Pasha has no doubt that it was that faith that got him through the trying times when he could not fight because of his anti-war views.
“His faith kept him strong.”
Embracing global Islam
Plemon El-Amin, imam emeritus of the Atlanta Masjid of Al-Islam in east Atlanta and Ali experienced similar faith trajectories.
Both came from Christian backgrounds and converted to Islam in their 20s, joining the Nation of Islam first.
After Elijah Muhammad’s death in 1975, his son took over and led the transformation in the NOI into a global Islamic practice, which both Ali and El-Amin followed. They met after both had made that transition.
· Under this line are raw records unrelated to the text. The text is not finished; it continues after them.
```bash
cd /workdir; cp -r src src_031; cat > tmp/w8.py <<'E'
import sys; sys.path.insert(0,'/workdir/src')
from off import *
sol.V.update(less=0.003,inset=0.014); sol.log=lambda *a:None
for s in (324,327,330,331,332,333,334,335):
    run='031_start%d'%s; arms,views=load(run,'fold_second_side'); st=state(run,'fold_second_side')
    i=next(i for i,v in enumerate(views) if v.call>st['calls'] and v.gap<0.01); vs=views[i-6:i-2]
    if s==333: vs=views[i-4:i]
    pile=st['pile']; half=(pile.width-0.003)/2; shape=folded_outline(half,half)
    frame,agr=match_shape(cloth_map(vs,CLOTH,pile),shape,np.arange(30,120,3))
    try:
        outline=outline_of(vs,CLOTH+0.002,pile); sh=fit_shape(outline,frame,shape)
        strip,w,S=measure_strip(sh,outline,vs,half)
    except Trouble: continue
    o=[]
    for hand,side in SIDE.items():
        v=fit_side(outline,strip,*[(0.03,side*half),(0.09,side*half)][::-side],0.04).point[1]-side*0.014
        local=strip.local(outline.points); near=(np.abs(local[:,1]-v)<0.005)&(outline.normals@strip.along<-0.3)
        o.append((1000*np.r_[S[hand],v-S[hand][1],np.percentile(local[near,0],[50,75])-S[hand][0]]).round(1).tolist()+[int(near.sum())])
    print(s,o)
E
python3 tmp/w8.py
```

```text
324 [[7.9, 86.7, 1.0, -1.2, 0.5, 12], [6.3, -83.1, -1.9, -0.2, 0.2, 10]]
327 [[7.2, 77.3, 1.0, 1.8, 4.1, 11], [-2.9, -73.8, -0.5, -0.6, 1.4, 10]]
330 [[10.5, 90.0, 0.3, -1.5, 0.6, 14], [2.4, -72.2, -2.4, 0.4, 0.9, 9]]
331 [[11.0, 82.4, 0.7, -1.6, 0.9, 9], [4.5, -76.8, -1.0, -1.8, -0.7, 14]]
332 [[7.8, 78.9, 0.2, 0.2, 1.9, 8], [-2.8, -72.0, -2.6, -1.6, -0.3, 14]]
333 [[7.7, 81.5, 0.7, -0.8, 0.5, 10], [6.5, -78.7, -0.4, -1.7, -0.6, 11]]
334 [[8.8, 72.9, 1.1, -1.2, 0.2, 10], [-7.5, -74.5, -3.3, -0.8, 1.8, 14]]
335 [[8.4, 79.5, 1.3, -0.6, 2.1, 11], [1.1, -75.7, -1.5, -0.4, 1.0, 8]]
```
When Ali visited Atlanta, he often prayed at the Atlanta Masjid of Al-Islam in east Atlanta.
In fact, there is an annual Muhammad Ali Road Race, now known as the Annual Road Race for Education, fundraiser for the nearby Mohammed Schools of Atlanta.
El-Amin talked with Ali multiple times at national Islamic conventions and whenever he visited Atlanta.
“He was a very active part of our community,” El-Amin said. “He supported fundraising affairs for the school and supported our mosques. He was always joking and friendly and real serious about the religion.”
On many occasions they discussed the universal concept of religion and the oneness of God.
“The Nation of Islam was good for people to find themselves and get out from under racial inferiority complexes but it was not enough,” El-Amin said. ” It wasn’t universal. The transition from the Nation of Islam to a universal Islamic belief was a bigger transformation than his conversion and changing his name. The second transition was based on purity of faith and oneness of God.”